Alcohol Consumption and Vitamin B1 Deficiency

Vitamin B1(thiamine, often found in B complex vitamin supplements) is an essentiel nutrient required for proper brain functioning. Thiamine deficiency is associated with many acute brain diseases and conditions such as Wernicke’s Encephalopathy, Korsakoff’s Psychosis, and cerebellar degeneration – all three as serious as they sound! In developed countries where people generally have good nutrition thiamine deficiency is relatively rare. Vitamin B1 deficiency can present, however, with higher than average alcohol consumption.

How Does Alcohol Consumption affect Vitamin B1 Absorption?

Many might find the threshold to be an “above average” drinker surprisingly low. Excessive alcohol consumption is defined by the CDC (Centre for Disease Control) as 15 standard drinks per week for men and 8 drinks per week for women. Studies find about 5% of Americans are regular heavy drinkers and 17% binge drink. (5)

Given these statistics between 5% and 17% of Americans are at high risk for thiamine / vitamin B1 deficiency at some point in their lives. The average person “requires a minimum of 0.33mg of thiamine for each 1,000Kcal of energy they consume, while alcoholics tend to consume less than 0.29mg/1000kcal. (1)

At the extreme research has shown that as many as 35% of problematic heavy drinkers (those who drank heavily enough to be admitted to hospital as a consequence of their drinking) “may suffer from continual thiamine (vitamin B1) deficiency.” (2)

A cause for this possibly epidemic level of thiamin deficiency in habitual heavy drinkers is alchohol interfering with thiamine absorption in the gastrointestinal tract. Animal research going back over thirty years finds that “acute alcohol exposure interferes with the absorption of thiamine from the gastrointestinal tract at low but not high levels.” (3) Since thiamine in habitual drinkers is absorbed more effectively when it is present in high concentrations, this suggests that vitamin B1 supplementation may be even more effective if it is taken by injection as opposed to oral administration, although there is no definitive evidence on this point.

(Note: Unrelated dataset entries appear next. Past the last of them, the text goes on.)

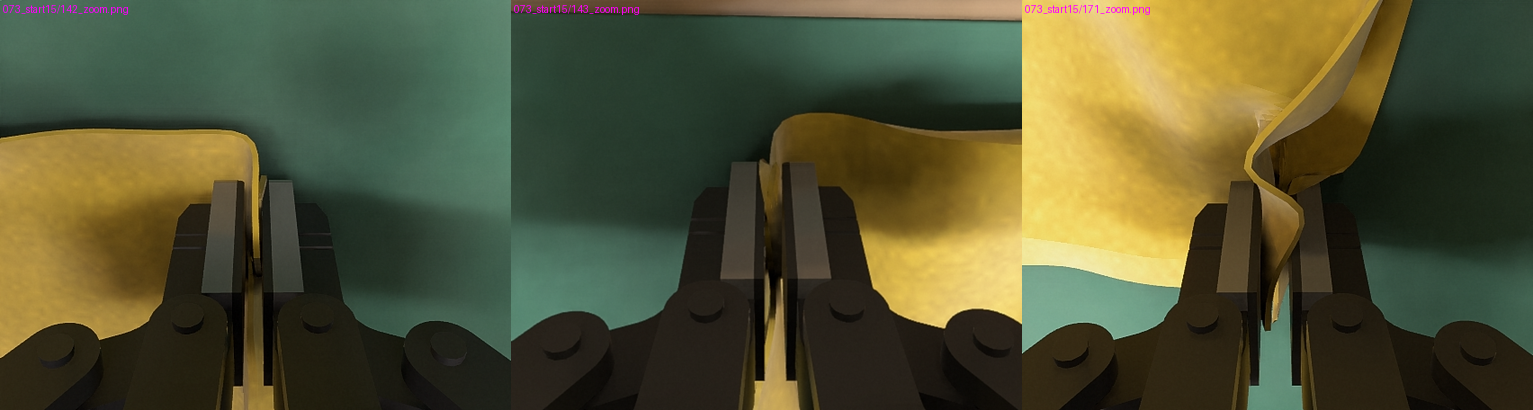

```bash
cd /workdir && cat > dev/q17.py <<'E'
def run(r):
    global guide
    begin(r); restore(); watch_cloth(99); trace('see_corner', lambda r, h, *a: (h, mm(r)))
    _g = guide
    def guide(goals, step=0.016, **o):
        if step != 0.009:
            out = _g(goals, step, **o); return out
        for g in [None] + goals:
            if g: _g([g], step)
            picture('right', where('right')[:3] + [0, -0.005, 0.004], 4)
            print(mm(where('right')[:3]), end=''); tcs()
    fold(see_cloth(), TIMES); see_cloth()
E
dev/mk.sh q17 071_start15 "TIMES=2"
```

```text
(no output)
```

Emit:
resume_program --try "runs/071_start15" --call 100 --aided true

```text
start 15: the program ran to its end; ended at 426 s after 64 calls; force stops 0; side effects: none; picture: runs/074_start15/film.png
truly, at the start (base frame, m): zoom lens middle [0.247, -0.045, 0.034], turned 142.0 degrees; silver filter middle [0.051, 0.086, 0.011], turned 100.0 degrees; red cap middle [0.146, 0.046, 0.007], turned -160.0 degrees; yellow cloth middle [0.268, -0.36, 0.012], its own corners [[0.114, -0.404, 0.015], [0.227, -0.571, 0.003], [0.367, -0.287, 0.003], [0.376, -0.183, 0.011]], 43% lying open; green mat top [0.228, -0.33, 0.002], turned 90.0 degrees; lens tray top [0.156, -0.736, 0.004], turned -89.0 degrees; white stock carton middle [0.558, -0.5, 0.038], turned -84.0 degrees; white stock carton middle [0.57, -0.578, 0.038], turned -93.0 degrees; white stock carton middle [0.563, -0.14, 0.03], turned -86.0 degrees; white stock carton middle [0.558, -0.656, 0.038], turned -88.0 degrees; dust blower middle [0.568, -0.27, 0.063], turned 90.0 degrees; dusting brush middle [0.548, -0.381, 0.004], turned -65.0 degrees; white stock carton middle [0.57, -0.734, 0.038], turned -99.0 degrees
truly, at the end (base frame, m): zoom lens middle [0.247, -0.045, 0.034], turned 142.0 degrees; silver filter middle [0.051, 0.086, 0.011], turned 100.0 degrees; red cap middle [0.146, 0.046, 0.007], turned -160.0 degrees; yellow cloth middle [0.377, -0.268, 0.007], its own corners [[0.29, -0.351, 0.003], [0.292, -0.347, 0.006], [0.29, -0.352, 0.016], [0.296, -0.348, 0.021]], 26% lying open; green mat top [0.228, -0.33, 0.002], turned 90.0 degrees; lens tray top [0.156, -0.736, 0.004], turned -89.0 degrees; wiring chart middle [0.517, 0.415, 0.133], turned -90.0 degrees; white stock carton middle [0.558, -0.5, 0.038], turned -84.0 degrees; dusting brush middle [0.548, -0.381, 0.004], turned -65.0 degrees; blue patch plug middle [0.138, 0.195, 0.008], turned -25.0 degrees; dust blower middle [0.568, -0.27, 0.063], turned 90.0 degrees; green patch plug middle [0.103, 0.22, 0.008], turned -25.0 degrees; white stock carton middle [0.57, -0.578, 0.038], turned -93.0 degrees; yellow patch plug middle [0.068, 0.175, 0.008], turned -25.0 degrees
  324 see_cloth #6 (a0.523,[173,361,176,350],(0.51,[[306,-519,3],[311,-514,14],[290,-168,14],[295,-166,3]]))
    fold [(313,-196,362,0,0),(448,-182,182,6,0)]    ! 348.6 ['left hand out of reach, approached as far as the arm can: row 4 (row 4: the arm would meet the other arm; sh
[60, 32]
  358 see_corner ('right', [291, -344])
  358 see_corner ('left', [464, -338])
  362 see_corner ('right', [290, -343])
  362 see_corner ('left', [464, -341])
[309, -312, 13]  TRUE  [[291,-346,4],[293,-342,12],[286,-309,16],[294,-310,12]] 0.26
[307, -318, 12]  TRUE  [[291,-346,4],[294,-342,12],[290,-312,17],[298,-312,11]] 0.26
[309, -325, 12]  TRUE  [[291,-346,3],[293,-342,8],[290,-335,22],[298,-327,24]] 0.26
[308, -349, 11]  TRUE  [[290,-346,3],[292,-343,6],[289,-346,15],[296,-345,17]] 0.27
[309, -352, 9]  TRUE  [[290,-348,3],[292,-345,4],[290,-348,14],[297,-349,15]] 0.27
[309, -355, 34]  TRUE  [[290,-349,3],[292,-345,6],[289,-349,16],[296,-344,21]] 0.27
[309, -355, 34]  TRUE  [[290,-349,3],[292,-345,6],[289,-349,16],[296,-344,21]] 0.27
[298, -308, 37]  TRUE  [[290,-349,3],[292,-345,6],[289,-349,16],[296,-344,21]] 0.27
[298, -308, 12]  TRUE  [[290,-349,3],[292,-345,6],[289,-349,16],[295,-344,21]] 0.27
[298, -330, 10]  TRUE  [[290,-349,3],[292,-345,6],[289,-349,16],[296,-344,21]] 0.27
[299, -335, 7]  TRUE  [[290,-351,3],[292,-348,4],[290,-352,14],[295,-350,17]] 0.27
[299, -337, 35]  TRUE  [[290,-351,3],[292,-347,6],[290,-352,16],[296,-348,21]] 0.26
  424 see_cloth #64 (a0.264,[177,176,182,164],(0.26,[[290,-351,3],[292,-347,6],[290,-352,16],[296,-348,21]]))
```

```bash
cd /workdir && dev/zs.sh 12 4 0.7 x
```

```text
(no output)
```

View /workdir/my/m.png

Health Issues With Thiamine Deficiency

Cerebellar degeneration manifests itself in the loss of sensory and cognitive abilities as well as acute deficits in muscle coordination. This condition has severe consequences for sufferers and, as it’s name suggests, it is degenerative becoming more severe if it is left untreated. Worse still, cerebellar degeneration does not generally manifest itself until after a decade into the habit and will lead to conditions such as “alcohol induced persisting dementia”. (4)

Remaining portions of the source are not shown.